Thursday, December 14, 2006

And So This is Christmas...

In October 1971, John Lennon wrote and recorded (with Yoko Ono, the Plastic Ono Band, and the Harlem Community Choir) "Happy Xmas (War Is Over)", which is perhaps the best modern Christmas song. The secondary refrain of the song features the phrase, "War is over if you want it", a phrase most people of my generation didn't fully appreciate until recent years.

The song begins with the now classic phrase, "And so this is Christmas, and what have you done?"

Christmas is, among other things, an opportunity to review our lives and our ministries in the waning year, and to evaluate how faithful and effective we have been. It's an opportunity to celebrate the successes...whether strong spiritual growth, increased worship attendance, or facility improvements (all of which Jefferson church can celebrate this year).

It's also an opportunity to be honest about the imperative Jesus gave to us. That imperative is often summed up by many in Matthew 28:16-20, a wonderful passage which, frankly, needs to be "fleshed out" a bit in order to fully graps its meaning.

For me, this is where Matthew 25:31-46 comes into play. How do we make disciples? It's the mission of the Church, after all, and rightly so. How do we do it? What does it mean to make disciples?

Jesus tells us in Matthew 25.
"Truly, I say to you,
as you did it to one of the least of these my brethren,
you did it to me."

Faithfully making disciples (which is synonomous with faithfully being disciples) means, in some way, serving those to whom Jesus referred as "the least of these".

Who are "the least of these"? According to Jesus in Matthew 25, these are folks who are are hungry, who are thirsty, who need clothed, who are strangers and outcasts, who are in prison, who are poor. What are we doing for "the least of these"?

It seems to me that if we are not doing enough to meet their needs, which communicates to them the love God has for them, then we are failures. In the big picture...the "Kingdom picture"...it simply doesn't matter if strong spiritual growth, increased worship attendance, or facility improvements are present. These things don't matter to God; what matters is how we have communicated the love of God to "the least of these", because Jesus relates not to the affluent or the comfortable (as Matthew 25 makes clear), but to the outcast, the poor, the disinherited (to borrow Howard Thurman's wonderful terminology).

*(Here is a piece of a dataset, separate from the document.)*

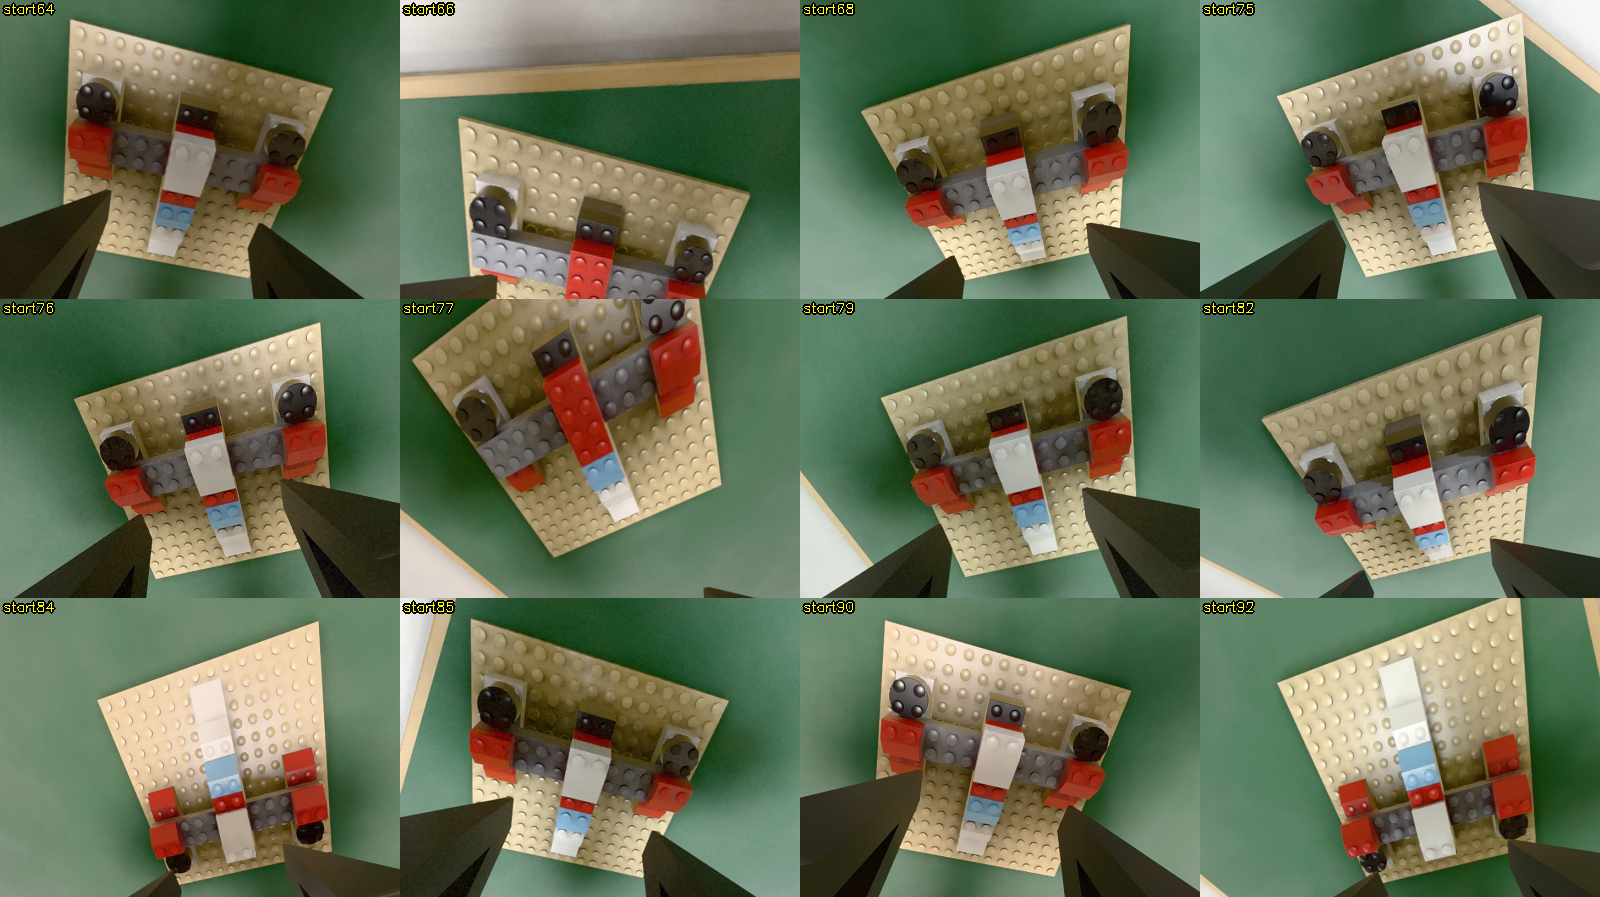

If we fail? Jesus says we get "eternal punishment". If we are faithful? "Eternal life". In fact, Jesus is pretty clear on this point, and doesn't leave us very much wiggle room. It's not just a matter of not doing evil; it's also a matter of actively doing good.

As commentators Ralph Earle and Walter Wessel state, "The judgment of the righteous is based not on an intellectual faith but on a faith that demands loving action toward others." Let me risk heresy: it may well be that despite our traditional evangelical appeals to salvation by grace through faith, that how faithful we are in serving "the least of these" determines our eternal destiny, at least in part.

I get so tired of American materialism, which absolutely infects the Church, especially in white suburbia (I don't know who coined the phrase "affluenza", but it's spot on correct). It infects the Church Universal, the United Methodist Church and Western PA Conference (I'm still waiting for that new church start in downtown Pittsburgh or rural Appalachia, as opposed to a wealthy white suburb...). We are just too comfortable.

I am tired of Charge Conference forms and statistical reports which ask for terribly mundane and ultimately meaningless details such as the amount congregations collected in loose change offering. That's silly. Even recording the number of people in Sunday School is ultimately pointless (with all due respect to my well-meaning colleagues who value that sort of information). What we should be held accountable for...particularly those of us in affluent suburbia..is the number of hungry people we fed...the number of children who recieved winter clothing...the number of inmates we visited at the county prison or the regional hospital or the local personal care home...and what we did to stand with those who suffer from racism, AIDS, or hate.

The Church has misplaced its priorities, and the world is suffering for it. May God have mercy upon us.

Thankfully, in this season of new life, miracles can still happen. Led by the Spirit, we can reclaim the mission, and begin to take Matthew 25 seriously. We can know penitence, forgiveness, and second chances...or third...or fourth. It's not too late to seek faithfulness. It's not too late for us to "comfort the afflicted and afflict the comfortable" (as was said about Eleanor Roosevelt).

"And So This is Christmas, and what have we done?" John Lennon sang in 1971. May we search our hearts this holiday season and promise our Lord that at Christmas 2007, we will have a more faithful answer to that question.